Applying Stoichiometry in Real-World Scenarios

The principles of stoichiometry have far-reaching applications in various fields, including chemistry, biology, medicine, and engineering. In the pharmaceutical industry, stoichiometry is used to determine the optimal dosage of medications, ensuring that the correct amount of active ingredient is administered to patients. In the field of environmental science, stoichiometry helps researchers understand the balance of nutrients in ecosystems, informing strategies for conservation and sustainability.

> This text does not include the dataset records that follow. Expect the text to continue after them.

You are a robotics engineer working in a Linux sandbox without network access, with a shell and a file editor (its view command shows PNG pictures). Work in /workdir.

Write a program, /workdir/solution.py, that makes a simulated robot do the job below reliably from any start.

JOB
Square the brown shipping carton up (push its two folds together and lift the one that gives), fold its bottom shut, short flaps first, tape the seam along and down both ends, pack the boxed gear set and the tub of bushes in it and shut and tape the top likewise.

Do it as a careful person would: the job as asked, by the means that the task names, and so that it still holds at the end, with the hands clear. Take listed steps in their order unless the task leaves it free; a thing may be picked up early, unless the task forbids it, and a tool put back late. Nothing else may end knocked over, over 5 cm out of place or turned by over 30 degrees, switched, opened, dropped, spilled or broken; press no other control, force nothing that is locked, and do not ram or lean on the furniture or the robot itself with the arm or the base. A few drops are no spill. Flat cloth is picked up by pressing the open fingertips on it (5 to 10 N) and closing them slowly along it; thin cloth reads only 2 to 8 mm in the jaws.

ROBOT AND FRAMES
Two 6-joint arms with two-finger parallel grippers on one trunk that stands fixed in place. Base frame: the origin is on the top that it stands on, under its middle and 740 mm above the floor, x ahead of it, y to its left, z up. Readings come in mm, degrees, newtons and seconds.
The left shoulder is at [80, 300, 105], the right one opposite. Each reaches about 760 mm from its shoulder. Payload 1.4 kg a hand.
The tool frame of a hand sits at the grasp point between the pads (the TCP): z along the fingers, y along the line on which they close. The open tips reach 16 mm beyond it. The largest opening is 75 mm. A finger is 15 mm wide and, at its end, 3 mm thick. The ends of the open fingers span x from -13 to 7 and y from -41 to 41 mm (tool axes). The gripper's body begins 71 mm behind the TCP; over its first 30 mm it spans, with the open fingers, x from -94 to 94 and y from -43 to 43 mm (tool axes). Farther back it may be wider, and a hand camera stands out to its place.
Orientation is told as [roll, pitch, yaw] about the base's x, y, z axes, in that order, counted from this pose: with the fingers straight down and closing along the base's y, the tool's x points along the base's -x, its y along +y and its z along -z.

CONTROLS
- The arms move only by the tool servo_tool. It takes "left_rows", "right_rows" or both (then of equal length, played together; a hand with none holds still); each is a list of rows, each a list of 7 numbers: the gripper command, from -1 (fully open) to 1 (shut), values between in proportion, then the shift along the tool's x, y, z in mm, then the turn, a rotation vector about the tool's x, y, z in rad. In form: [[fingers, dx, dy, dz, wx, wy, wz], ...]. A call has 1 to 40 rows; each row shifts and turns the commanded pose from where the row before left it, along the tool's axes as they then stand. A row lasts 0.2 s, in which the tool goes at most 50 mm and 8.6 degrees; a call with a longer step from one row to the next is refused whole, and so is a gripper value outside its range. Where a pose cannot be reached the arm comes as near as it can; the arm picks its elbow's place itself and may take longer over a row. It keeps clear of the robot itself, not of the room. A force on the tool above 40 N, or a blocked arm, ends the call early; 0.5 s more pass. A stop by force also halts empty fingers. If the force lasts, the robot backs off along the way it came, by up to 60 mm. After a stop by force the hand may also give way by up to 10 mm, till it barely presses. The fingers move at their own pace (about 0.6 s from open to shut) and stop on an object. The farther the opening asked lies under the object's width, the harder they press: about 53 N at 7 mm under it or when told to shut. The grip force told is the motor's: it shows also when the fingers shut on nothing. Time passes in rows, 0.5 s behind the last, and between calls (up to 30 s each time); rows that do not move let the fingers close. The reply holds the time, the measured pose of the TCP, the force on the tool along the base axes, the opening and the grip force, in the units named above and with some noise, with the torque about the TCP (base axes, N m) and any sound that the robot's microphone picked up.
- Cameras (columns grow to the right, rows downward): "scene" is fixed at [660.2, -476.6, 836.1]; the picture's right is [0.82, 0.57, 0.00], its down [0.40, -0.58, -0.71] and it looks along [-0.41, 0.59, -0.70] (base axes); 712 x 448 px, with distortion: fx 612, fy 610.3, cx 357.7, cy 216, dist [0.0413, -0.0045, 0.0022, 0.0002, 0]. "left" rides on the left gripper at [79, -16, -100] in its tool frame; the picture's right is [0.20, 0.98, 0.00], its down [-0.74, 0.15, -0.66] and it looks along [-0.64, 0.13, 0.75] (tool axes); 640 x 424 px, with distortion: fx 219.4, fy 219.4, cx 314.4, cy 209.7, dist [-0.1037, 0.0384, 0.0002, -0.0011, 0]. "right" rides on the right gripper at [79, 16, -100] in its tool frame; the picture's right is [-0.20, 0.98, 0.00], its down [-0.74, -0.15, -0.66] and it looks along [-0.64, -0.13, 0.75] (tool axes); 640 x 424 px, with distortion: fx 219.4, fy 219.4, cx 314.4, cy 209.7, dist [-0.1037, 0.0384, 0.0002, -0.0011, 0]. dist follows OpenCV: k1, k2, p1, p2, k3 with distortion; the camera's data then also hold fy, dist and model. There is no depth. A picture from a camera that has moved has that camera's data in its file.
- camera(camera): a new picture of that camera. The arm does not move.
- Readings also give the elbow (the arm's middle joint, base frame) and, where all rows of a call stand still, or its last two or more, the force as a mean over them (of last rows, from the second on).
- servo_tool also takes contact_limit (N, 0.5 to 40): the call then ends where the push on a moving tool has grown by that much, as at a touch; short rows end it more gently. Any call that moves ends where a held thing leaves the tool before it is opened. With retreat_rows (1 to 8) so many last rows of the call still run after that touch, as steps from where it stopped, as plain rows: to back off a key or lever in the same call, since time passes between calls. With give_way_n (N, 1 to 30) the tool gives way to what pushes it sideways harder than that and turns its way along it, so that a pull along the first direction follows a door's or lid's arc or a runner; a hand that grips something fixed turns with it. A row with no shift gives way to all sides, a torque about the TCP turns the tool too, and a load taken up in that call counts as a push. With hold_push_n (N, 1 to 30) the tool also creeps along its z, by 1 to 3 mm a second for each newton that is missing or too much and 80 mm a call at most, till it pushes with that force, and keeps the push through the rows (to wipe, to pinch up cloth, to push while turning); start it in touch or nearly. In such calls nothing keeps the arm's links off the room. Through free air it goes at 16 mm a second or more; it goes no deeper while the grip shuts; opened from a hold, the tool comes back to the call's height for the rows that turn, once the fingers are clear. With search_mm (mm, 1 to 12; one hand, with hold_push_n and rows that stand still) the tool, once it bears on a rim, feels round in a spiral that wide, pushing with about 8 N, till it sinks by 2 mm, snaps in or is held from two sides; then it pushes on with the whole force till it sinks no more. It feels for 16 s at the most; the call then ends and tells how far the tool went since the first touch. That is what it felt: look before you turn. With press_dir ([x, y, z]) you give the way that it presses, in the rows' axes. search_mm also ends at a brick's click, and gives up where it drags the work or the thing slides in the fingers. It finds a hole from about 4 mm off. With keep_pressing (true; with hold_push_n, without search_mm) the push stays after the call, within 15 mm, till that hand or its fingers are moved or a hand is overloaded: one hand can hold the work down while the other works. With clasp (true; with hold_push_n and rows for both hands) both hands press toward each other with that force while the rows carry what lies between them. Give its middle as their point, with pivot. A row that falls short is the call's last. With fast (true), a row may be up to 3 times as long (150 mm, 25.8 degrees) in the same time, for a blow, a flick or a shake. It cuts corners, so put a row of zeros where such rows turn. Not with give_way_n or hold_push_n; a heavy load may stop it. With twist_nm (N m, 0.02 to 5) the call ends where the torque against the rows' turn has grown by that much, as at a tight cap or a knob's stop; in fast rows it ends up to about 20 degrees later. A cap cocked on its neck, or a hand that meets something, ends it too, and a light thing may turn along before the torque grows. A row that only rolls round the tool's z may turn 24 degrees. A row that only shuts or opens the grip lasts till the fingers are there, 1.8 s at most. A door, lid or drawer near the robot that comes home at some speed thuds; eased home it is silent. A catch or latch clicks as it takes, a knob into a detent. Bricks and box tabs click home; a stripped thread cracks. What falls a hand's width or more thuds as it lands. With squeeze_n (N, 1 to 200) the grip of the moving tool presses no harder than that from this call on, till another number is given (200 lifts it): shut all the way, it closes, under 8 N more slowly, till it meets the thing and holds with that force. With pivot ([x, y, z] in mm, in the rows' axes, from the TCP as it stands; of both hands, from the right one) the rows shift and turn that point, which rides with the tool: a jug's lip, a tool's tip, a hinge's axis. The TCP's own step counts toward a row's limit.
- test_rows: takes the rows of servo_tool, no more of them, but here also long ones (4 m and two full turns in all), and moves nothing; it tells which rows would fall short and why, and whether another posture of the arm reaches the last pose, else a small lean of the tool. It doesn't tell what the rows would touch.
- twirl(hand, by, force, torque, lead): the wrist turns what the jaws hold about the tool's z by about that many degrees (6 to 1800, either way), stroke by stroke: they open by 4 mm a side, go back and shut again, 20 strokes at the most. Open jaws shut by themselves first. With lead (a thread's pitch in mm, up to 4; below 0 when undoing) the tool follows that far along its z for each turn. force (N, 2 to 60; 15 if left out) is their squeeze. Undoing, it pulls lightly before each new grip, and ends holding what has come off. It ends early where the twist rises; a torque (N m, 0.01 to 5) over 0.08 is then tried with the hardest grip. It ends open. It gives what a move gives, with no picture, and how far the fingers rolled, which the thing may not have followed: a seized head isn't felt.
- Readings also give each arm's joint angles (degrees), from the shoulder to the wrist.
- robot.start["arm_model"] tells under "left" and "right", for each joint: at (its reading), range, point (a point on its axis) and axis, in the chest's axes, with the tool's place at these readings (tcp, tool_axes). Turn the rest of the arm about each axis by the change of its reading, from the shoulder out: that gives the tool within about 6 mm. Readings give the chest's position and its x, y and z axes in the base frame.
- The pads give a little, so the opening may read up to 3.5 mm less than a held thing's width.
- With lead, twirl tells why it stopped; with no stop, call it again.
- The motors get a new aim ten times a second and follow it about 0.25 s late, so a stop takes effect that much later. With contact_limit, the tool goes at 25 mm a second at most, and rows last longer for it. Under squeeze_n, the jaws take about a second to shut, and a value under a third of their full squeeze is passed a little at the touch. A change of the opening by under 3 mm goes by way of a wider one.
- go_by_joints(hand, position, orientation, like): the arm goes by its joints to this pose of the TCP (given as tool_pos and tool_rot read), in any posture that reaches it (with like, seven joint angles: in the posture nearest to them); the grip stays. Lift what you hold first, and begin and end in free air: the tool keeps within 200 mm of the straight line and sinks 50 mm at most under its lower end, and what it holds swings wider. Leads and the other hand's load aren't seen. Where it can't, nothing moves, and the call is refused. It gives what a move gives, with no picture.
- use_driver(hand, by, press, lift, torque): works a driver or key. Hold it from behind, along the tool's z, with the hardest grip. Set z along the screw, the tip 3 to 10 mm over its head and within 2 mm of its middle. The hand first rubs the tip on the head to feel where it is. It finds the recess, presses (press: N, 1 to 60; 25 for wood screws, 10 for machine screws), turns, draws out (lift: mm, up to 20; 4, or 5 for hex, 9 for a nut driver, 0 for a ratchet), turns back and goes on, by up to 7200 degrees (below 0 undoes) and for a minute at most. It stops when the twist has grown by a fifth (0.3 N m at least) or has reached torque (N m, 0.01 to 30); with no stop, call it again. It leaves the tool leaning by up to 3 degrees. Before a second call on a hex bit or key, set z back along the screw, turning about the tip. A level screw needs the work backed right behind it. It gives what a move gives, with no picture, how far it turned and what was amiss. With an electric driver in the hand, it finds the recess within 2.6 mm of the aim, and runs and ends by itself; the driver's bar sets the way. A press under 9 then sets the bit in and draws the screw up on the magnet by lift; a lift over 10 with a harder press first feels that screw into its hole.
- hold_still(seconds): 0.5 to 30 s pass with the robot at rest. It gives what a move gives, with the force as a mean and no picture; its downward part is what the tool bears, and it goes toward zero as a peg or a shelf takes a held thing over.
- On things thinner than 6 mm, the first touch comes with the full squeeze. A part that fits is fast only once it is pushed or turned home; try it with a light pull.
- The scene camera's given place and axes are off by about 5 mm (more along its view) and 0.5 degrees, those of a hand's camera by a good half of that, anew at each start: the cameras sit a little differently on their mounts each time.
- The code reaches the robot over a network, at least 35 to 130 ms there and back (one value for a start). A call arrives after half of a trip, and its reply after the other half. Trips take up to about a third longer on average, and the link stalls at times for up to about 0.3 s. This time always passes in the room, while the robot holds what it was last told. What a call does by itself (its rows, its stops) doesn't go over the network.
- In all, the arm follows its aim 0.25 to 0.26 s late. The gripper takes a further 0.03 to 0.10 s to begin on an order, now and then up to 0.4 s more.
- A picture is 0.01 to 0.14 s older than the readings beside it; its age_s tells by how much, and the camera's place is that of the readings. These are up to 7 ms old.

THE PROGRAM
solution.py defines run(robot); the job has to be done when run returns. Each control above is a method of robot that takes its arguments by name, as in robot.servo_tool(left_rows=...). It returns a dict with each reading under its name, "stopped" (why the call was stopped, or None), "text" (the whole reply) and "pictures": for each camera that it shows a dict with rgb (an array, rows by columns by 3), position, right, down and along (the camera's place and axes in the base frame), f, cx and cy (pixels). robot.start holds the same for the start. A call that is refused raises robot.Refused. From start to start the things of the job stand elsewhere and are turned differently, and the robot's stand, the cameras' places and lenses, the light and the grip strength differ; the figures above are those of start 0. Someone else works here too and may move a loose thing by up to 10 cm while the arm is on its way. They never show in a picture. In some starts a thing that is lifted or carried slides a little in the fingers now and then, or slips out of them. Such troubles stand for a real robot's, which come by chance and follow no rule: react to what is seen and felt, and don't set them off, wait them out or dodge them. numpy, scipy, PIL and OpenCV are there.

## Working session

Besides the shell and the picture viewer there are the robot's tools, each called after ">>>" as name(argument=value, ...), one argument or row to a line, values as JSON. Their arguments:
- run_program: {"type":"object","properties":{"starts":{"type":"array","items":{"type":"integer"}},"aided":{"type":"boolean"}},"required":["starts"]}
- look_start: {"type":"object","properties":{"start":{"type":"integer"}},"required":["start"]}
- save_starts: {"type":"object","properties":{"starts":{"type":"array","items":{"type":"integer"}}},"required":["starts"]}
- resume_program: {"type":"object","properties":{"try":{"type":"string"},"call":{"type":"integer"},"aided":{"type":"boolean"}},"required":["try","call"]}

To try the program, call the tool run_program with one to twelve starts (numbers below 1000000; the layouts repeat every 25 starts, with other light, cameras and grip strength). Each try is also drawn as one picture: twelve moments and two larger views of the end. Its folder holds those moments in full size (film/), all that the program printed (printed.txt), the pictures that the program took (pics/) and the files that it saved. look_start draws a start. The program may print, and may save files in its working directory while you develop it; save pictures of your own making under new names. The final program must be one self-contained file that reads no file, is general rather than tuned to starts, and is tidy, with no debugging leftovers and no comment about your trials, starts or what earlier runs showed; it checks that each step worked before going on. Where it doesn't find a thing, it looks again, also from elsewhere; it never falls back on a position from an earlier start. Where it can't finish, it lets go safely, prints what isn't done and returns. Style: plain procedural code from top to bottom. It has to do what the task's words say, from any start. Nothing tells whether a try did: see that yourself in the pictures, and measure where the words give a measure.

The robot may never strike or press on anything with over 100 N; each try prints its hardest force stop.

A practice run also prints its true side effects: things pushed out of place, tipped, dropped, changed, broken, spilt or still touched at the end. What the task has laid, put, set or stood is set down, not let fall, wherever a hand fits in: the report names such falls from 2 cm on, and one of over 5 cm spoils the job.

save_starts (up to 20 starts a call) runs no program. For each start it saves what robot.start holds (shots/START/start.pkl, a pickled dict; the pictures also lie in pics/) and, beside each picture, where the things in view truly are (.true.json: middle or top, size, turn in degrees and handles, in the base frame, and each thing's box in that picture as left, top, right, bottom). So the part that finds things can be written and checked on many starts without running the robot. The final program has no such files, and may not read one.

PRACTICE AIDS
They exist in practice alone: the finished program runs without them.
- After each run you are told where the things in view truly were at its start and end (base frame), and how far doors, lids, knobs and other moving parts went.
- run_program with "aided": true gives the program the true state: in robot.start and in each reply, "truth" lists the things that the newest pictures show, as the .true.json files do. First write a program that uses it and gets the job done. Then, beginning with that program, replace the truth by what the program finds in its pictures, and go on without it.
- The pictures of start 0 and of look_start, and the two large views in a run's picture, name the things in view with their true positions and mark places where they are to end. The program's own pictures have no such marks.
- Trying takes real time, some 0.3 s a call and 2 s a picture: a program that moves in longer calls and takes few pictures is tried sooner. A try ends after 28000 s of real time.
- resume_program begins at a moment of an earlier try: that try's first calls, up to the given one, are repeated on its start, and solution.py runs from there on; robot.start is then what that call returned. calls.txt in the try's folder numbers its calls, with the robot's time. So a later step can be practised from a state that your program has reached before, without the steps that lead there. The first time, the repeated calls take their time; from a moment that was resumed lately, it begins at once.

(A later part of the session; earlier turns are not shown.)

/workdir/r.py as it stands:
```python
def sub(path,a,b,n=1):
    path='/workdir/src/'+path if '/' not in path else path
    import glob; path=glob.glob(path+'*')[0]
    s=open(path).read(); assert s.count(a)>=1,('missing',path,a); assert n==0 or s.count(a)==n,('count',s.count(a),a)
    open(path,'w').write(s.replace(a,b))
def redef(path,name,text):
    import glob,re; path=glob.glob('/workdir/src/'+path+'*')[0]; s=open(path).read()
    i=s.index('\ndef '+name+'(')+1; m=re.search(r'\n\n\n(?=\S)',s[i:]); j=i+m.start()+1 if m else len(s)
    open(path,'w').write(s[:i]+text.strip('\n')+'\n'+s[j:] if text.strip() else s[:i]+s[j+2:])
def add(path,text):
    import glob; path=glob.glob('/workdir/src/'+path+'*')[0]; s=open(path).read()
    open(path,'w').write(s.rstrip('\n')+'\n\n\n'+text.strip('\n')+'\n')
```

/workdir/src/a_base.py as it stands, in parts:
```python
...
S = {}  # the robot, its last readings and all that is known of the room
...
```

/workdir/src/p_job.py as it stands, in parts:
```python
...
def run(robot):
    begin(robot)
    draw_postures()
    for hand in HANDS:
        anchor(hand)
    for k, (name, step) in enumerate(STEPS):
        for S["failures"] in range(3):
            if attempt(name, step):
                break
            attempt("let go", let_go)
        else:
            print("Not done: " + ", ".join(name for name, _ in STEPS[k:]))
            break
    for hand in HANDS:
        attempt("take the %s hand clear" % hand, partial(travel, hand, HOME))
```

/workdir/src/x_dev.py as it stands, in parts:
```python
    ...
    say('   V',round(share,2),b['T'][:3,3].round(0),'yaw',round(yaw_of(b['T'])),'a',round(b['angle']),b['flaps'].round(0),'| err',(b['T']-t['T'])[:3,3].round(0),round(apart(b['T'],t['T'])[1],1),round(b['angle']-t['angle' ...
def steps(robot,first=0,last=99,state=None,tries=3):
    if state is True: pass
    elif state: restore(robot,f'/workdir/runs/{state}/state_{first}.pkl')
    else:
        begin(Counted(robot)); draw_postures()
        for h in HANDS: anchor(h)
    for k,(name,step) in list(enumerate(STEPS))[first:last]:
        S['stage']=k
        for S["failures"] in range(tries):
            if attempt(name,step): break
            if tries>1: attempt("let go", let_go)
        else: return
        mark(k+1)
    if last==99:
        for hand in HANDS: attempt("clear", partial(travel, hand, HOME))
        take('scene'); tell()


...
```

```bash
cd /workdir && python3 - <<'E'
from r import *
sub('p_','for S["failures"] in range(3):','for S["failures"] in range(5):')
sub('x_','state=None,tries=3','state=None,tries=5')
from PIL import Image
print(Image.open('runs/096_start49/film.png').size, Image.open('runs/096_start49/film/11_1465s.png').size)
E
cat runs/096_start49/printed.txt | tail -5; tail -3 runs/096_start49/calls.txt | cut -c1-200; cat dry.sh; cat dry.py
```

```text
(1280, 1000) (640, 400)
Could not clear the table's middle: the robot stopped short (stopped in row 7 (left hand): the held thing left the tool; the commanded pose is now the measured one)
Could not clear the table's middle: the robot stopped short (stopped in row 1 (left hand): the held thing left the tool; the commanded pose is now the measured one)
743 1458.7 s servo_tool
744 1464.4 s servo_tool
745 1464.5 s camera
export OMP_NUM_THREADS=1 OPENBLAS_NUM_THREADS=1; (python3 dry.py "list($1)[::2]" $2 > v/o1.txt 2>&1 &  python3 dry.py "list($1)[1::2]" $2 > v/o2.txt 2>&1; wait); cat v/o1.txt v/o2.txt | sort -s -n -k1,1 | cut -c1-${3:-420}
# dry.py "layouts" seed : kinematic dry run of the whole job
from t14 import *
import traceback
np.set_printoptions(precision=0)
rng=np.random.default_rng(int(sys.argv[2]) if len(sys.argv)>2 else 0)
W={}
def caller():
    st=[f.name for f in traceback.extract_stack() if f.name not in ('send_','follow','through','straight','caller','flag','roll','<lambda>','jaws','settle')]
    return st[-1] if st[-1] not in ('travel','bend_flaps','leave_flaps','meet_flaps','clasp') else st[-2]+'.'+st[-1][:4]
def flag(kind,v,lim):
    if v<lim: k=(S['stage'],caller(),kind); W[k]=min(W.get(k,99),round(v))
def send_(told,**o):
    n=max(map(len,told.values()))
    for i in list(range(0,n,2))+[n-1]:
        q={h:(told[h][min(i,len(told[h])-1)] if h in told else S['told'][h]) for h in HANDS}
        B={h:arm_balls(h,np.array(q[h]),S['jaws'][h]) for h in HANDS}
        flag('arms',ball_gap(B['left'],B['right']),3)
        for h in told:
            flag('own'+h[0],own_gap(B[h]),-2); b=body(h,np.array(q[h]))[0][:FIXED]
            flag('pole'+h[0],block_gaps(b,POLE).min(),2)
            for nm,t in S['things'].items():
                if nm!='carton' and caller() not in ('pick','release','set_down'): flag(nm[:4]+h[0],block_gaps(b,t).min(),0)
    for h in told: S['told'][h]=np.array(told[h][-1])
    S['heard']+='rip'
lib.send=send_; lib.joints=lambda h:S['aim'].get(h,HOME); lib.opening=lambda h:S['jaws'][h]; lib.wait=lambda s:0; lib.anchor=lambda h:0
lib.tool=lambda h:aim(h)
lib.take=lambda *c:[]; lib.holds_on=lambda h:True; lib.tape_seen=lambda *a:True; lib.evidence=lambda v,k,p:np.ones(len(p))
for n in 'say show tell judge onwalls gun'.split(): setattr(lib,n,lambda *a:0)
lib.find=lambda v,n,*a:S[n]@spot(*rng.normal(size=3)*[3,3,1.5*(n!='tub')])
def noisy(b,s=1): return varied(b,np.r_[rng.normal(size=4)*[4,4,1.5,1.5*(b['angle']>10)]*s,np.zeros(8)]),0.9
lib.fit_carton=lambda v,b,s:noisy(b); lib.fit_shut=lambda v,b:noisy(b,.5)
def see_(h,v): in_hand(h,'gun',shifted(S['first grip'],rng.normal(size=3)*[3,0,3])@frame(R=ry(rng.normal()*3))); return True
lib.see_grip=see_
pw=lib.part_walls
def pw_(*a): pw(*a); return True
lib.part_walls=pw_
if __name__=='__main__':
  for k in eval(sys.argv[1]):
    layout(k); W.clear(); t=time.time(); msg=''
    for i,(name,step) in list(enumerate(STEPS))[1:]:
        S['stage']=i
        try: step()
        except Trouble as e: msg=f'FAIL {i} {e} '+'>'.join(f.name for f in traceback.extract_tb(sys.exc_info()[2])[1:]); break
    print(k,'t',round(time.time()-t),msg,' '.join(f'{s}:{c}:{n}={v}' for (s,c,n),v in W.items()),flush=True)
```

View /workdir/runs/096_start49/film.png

Case Study: Production of Aspirin

Aspirin, a widely used pain reliever, is produced through a reaction between salicylic acid and acetic anhydride. The reaction is as follows:

C7H6O3 + (CH3CO)2O → C9H8O4 + CH3COOH

To produce aspirin, a chemist must carefully control the amount of reactants to achieve the desired yield. Using the principles of stoichiometry, the chemist can calculate the exact amount of salicylic acid and acetic anhydride required to produce a specific amount of aspirin.

Calculations

Let's assume the chemist wants to produce 100 grams of aspirin. The molar mass of aspirin (C9H8O4) is 180 g/mol. Using the balanced equation, we can calculate the number of moles of aspirin required:

Moles of aspirin = mass of aspirin / molar mass of aspirin = 100 g / 180 g/mol = 0.556 mol

Since the reaction is a 1:1 ratio, the number of moles of salicylic acid required is also 0.556 mol. To calculate the mass of salicylic acid required, we multiply the number of moles by the molar mass of salicylic acid (138 g/mol):

Mass of salicylic acid = moles of salicylic acid x molar mass of salicylic acid = 0.556 mol x 138 g/mol = 76.7 g

Conclusion

Stoichiometry plays a crucial role in the production of aspirin, ensuring that the correct amount of reactants is used to achieve the desired yield. By applying the principles of stoichiometry, chemists can optimize the production process, reducing waste and improving the efficiency of the manufacturing process. This case study illustrates the importance of stoichiometry in real-world applications, demonstrating its value in the production of pharmaceuticals and other chemicals.